Many are considering expanding their property portfolios while the prime market records modest growth and interest rates are cheap.
Prime property equates to the most desirable, and normally most expensive, property in a defined location.
Commonly, but not exclusively, prime property markets are areas where demand has a significant international bias.
Sydney's prime residential property price growth is set to rise higher than the global average in 2021, Knight Frank's Prime Global Forecast 2021 report has found.
They expect Sydney to see three per cent growth, compared to the global forecast of two per cent. Melbourne is set for a positive 2021, with a more modest one per cent growth forecast.

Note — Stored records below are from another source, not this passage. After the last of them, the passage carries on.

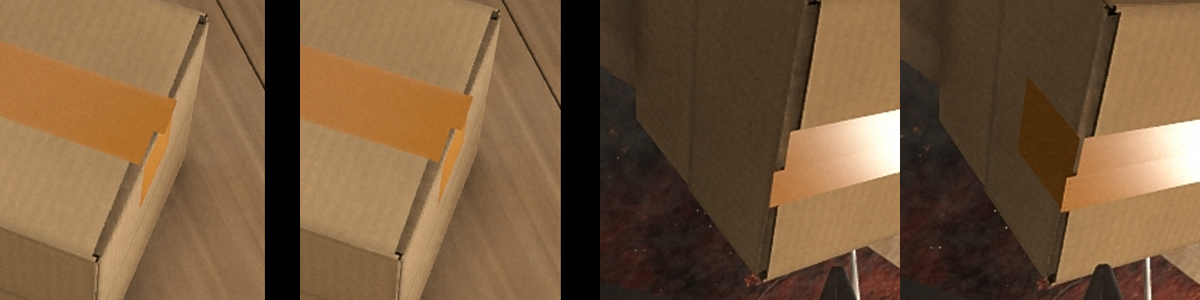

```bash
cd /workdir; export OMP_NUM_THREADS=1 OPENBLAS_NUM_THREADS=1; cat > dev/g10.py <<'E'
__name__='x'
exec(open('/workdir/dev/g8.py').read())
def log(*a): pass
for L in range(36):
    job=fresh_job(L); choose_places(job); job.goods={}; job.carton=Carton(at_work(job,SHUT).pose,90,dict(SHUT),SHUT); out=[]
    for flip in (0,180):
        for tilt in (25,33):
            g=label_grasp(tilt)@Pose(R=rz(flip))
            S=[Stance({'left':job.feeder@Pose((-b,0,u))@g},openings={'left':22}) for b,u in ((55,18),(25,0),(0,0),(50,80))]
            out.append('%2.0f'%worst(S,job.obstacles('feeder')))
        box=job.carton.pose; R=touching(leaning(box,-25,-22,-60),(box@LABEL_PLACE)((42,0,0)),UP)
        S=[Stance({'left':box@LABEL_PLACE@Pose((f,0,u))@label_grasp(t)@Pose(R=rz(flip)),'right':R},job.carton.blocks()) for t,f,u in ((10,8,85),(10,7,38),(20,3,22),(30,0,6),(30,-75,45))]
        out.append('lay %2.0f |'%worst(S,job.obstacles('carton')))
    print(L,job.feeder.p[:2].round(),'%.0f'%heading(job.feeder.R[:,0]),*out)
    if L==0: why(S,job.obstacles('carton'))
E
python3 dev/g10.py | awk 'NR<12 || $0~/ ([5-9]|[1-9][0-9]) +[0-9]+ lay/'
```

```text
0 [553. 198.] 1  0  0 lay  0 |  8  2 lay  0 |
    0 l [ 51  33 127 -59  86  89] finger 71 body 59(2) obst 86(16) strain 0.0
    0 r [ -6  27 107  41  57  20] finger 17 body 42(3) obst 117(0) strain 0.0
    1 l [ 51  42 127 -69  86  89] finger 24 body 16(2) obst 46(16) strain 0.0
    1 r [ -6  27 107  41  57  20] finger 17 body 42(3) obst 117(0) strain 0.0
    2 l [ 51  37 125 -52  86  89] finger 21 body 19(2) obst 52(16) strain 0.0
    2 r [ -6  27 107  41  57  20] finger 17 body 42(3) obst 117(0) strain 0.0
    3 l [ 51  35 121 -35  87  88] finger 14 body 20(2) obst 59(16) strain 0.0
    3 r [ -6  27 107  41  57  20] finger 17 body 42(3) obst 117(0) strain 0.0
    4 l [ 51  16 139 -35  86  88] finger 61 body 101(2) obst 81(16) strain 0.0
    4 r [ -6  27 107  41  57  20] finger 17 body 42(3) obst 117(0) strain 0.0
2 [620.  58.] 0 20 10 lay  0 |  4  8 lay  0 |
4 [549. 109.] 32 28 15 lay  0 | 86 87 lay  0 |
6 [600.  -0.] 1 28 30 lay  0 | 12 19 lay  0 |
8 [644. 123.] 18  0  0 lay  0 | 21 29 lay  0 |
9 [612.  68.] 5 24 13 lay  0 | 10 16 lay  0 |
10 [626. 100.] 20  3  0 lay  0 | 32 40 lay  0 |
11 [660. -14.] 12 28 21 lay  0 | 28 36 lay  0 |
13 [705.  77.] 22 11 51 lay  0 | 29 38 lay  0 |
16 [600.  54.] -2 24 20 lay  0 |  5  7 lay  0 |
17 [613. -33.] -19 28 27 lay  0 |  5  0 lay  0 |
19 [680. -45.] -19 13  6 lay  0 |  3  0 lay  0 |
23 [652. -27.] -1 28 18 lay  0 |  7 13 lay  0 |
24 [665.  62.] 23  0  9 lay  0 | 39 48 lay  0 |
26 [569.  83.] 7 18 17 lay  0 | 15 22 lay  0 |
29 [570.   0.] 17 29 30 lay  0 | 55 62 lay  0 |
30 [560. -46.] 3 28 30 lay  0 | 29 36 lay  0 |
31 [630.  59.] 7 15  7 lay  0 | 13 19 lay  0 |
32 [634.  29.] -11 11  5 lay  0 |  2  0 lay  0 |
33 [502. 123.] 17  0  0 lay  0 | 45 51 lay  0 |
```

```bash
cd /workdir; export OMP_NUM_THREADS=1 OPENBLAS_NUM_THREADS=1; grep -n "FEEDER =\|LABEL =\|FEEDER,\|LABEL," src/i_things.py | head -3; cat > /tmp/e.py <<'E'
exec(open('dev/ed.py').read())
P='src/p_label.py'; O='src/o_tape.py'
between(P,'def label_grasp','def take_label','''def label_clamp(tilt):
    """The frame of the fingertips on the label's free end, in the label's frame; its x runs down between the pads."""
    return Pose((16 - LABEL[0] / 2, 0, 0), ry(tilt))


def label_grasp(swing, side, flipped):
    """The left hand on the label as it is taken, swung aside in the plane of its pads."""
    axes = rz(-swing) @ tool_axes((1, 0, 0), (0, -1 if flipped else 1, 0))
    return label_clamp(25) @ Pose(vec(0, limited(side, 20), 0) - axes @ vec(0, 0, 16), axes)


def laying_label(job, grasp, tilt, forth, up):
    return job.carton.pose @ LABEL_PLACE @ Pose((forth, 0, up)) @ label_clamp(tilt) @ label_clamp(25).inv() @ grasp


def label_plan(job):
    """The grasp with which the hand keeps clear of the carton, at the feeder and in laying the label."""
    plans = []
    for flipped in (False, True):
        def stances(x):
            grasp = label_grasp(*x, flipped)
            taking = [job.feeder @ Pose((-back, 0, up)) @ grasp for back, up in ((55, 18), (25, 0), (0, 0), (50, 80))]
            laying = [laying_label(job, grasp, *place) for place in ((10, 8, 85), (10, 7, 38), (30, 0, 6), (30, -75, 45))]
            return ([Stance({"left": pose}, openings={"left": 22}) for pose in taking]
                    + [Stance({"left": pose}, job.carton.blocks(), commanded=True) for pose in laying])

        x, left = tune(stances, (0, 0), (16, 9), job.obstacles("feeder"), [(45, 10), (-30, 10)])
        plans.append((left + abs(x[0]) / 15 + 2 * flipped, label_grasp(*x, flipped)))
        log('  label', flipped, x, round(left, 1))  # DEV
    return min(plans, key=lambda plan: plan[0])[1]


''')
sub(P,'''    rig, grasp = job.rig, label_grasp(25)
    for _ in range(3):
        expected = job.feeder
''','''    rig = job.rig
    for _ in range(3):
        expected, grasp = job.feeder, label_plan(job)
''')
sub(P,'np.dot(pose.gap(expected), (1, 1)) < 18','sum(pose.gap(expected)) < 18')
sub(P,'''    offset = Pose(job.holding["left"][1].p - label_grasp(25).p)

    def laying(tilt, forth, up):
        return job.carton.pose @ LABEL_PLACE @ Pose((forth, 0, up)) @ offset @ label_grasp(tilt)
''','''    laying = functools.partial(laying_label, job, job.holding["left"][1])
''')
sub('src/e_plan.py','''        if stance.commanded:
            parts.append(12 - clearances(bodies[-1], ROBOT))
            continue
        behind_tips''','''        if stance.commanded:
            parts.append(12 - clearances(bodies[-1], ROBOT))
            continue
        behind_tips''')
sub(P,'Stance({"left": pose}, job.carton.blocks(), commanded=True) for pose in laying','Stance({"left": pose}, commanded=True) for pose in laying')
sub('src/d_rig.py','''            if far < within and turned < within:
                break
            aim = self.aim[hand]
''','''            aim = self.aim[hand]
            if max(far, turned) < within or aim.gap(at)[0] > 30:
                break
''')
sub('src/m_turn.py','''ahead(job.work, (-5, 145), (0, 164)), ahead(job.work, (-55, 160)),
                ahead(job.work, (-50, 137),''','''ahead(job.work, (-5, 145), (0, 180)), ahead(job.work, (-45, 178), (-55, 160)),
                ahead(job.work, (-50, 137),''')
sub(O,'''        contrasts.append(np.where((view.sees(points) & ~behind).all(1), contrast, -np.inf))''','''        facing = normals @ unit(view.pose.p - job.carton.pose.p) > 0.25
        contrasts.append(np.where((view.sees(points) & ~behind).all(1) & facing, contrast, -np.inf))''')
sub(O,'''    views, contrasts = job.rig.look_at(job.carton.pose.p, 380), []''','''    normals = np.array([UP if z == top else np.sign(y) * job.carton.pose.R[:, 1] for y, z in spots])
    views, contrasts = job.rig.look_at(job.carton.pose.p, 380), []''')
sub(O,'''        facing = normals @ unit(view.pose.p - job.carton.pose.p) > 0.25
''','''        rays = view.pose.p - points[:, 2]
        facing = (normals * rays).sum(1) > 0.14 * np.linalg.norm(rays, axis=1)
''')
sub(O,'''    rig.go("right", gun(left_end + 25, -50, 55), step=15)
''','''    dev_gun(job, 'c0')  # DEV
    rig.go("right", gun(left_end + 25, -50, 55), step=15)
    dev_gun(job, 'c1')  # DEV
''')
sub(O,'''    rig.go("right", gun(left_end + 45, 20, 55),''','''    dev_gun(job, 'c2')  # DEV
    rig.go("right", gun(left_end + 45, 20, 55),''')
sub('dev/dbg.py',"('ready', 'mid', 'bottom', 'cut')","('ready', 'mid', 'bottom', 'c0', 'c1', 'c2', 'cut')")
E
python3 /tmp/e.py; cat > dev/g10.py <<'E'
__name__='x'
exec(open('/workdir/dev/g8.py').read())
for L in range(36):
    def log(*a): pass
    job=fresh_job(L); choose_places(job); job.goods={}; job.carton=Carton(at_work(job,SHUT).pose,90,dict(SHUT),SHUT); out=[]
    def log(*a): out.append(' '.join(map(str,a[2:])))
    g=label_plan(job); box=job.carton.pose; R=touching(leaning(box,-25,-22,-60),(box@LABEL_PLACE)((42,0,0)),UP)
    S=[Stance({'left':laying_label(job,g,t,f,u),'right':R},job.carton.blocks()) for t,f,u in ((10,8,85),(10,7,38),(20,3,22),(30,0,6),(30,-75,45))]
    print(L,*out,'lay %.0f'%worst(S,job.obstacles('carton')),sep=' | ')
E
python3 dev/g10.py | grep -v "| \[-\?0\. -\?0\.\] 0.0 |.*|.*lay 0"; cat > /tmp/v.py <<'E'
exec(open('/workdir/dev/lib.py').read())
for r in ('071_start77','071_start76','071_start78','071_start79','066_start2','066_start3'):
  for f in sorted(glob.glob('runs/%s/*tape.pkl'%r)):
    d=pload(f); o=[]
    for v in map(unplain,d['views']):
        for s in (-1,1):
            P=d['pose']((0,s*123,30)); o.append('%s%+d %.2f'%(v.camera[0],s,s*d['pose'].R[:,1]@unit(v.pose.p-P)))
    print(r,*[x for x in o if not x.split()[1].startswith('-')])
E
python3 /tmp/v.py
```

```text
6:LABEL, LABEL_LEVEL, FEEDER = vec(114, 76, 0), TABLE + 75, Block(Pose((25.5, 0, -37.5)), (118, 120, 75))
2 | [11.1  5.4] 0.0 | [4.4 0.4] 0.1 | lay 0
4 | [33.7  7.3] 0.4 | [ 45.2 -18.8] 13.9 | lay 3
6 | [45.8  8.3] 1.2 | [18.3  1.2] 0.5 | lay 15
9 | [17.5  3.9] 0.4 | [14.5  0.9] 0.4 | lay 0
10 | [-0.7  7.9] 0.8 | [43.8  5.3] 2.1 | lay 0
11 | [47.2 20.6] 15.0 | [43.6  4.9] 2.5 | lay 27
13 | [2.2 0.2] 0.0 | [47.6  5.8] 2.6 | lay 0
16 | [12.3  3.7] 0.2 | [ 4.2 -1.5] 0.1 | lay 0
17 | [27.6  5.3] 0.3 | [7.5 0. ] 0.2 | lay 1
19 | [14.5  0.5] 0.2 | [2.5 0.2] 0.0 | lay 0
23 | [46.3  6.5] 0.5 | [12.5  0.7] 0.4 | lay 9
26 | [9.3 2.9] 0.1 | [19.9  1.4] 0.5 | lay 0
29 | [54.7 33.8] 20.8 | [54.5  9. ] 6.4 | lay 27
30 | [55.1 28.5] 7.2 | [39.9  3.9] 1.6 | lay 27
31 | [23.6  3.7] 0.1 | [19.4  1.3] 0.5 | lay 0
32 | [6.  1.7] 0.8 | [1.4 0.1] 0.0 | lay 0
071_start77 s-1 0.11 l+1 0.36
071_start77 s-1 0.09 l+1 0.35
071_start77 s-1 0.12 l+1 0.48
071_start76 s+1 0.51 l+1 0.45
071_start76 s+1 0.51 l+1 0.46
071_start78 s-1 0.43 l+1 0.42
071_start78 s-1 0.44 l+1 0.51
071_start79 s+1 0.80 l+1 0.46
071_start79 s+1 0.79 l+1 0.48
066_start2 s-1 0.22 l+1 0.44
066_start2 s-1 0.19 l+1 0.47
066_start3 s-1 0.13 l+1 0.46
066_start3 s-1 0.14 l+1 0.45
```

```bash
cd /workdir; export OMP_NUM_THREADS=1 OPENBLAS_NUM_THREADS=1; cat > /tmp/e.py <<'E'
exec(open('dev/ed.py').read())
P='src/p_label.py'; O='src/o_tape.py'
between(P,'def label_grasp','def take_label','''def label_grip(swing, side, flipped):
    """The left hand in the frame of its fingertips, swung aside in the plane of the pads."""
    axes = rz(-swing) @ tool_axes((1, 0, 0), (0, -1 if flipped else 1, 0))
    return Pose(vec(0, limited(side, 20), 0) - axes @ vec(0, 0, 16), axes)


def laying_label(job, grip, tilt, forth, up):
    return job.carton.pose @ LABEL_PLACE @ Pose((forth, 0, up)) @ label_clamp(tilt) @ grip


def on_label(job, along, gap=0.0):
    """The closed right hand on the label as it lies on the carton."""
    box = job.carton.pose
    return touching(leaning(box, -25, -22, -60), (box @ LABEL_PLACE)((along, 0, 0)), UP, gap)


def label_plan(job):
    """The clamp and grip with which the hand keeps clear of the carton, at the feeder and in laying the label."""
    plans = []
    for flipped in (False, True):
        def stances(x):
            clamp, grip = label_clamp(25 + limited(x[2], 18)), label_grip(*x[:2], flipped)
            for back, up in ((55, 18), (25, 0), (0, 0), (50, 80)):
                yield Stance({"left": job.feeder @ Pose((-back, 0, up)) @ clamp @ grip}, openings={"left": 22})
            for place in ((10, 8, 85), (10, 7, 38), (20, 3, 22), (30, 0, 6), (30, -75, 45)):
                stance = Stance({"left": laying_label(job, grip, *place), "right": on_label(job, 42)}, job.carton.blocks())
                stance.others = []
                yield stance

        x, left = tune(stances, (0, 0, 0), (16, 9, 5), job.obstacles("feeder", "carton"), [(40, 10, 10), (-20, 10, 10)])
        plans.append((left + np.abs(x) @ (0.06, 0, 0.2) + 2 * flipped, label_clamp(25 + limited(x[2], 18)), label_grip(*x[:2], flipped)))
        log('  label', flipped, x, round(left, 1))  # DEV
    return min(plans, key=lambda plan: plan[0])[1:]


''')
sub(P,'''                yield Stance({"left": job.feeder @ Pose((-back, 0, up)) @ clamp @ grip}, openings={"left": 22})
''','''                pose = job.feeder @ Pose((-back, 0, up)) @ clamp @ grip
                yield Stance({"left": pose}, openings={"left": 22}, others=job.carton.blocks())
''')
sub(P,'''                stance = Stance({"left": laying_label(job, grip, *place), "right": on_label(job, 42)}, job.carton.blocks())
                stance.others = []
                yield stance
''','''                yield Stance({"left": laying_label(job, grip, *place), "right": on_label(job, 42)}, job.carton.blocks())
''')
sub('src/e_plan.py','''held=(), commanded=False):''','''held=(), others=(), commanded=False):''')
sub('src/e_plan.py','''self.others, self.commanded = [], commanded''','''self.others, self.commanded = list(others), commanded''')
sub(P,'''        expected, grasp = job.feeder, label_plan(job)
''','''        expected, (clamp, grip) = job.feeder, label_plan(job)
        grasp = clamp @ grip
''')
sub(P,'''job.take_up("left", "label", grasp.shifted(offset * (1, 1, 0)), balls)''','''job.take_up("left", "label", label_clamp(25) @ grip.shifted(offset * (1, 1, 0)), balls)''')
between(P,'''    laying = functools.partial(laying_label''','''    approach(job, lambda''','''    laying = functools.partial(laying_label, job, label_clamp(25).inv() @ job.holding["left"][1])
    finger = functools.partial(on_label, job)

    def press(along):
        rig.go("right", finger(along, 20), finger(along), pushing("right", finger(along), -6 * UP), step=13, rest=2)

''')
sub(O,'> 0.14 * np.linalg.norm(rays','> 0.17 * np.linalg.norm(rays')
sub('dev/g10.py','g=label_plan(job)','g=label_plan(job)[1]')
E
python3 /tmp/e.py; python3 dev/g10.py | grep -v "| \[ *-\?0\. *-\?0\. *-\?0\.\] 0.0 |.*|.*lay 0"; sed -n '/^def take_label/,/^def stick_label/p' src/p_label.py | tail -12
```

Knight Frank expects prime sales in Melbourne to pick up post lockdown, however they predict that demand will remain lower in 2021 with a solid pipeline of new prime supply.
They only forecast a marginal increase in new supply in Sydney's prime real estate in 2021.
Mr Douglas of SMATS Group said this upper end of the market could see gains beyond next year.
“I think investors are going to be far more savvy about what they buy and are moving more into that sector where there is stronger demand and lower supply, which helps support and drive prices,” he said.
Ray White’s Mr Downes said top-end expatriate buyers were out in force.
“In Brisbane, we just saw an expat based in the UK buy a luxury world-class home for $10 million before it was even finished, while a returning expat from New York fought off eight other bidders for a gorgeous multi-million dollar terrace in inner city Sydney,” Mr Downes said.